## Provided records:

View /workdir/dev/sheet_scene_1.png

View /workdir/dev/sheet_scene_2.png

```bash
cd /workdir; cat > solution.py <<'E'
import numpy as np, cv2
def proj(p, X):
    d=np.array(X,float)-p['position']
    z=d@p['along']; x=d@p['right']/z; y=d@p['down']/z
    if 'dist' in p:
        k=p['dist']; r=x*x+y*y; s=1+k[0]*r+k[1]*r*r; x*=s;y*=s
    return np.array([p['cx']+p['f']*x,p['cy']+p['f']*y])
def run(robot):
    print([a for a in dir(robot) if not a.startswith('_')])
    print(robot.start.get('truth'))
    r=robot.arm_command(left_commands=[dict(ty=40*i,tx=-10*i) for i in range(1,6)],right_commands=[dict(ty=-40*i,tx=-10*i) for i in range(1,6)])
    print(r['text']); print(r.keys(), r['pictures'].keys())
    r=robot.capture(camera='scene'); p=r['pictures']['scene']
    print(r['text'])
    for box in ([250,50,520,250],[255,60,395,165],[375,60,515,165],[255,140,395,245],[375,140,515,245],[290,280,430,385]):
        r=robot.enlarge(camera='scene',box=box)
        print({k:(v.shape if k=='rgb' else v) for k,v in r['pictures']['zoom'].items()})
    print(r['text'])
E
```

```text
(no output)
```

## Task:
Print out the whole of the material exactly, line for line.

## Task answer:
View /workdir/dev/sheet_scene_1.png

View /workdir/dev/sheet_scene_2.png

```bash
cd /workdir; cat > solution.py <<'E'
import numpy as np, cv2
def proj(p, X):
    d=np.array(X,float)-p['position']
    z=d@p['along']; x=d@p['right']/z; y=d@p['down']/z
    if 'dist' in p:
        k=p['dist']; r=x*x+y*y; s=1+k[0]*r+k[1]*r*r; x*=s;y*=s
    return np.array([p['cx']+p['f']*x,p['cy']+p['f']*y])
def run(robot):
    print([a for a in dir(robot) if not a.startswith('_')])
    print(robot.start.get('truth'))
    r=robot.arm_command(left_commands=[dict(ty=40*i,tx=-10*i) for i in range(1,6)],right_commands=[dict(ty=-40*i,tx=-10*i) for i in range(1,6)])
    print(r['text']); print(r.keys(), r['pictures'].keys())
    r=robot.capture(camera='scene'); p=r['pictures']['scene']
    print(r['text'])
    for box in ([250,50,520,250],[255,60,395,165],[375,60,515,165],[255,140,395,245],[375,140,515,245],[290,280,430,385]):
        r=robot.enlarge(camera='scene',box=box)
        print({k:(v.shape if k=='rgb' else v) for k,v in r['pictures']['zoom'].items()})
    print(r['text'])
E
```

```text
(no output)
```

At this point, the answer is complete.